Digitalisierung Ein Hoffnungsschimmer für die Gewerkschafter: Selbst der Kanzlerin fiel im Duell auf, dass das so wichtige Thema Digitalisierung gar nicht zur Sprache kam. Vor allem Arbeitnehmer treibt das Thema um. Nicht nur, weil die Belegschaften über Bildungsinvestitionen fit für die Zukunft gemacht werden müssen: "Die neue Regierung muss sich darauf einstellen, dass durch die Digitalisierung Arbeitsplätze verloren gehen. Sie sollte nicht den Fehler machen und jetzt die Hände in den Schoß legen", sagt Lemb. Arbeitsmarktpolitische Rahmenbedingungen, um diese Menschen in Arbeit zu halten, könnten schon heute vorbereitet werden. "Man muss nicht erst handeln, wenn das Kind in den Brunnen gefallen ist. Der Markt jedenfalls wird es nicht richten."

Mobilität IG-BCE-Chef Vassiliadis hatte jüngst ein Déja-vue: "Atomstrom, Kohlestrom, Verbrennungsmotoren - ständig reden wir in Deutschland mit großer Lust darüber, wie wir möglichst schnell aus unseren Kernbranchen aussteigen." Nicht nur die Mitglieder der IG Metall, auch Vassiliadis' Klientel wäre von einem Aus der Verbrennungsmotoren betroffen.
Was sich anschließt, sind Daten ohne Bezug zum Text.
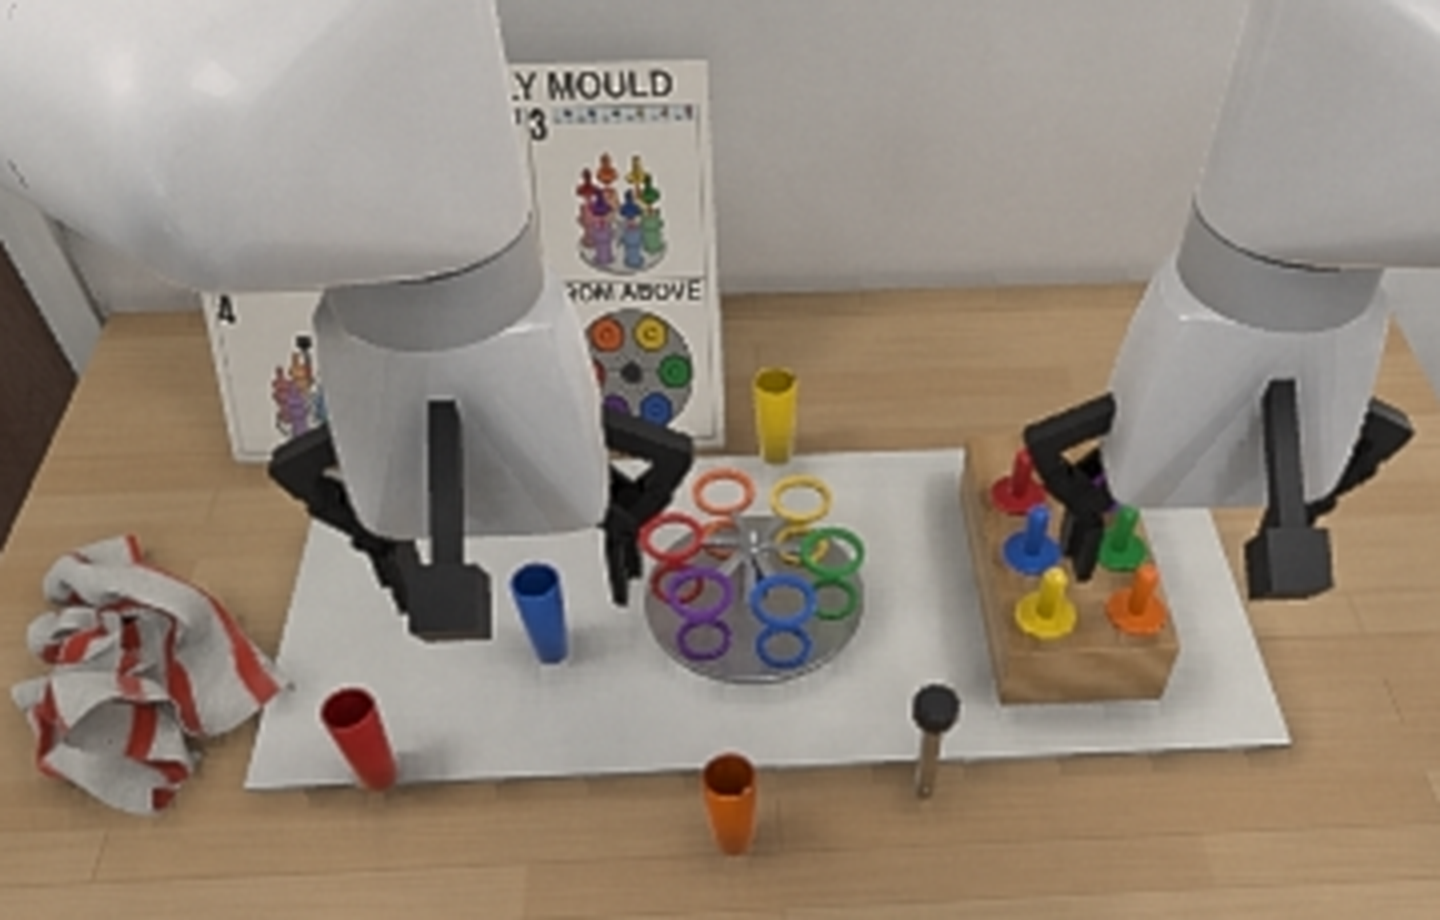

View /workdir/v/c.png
BASF produziert Harnstoff für die AdBlue-Technik, Continental baut beheizbare Katalysatoren für saubere Diesel-Fahrzeuge. "Deswegen erwartet die IG BCE, dass die neue Bundesregierung unverzüglich eine Zukunftskommission Verkehrswende beruft, die belastbare Entscheidungsgrundlagen für die Transformation im Verkehrsbereich erarbeitet", verlangt er und warnt vor einem Klein-Klein in der Diskussion. Stattdessen sollte Deutschland die erste Mega-Fabrik der nächsten Zellgeneration bauen.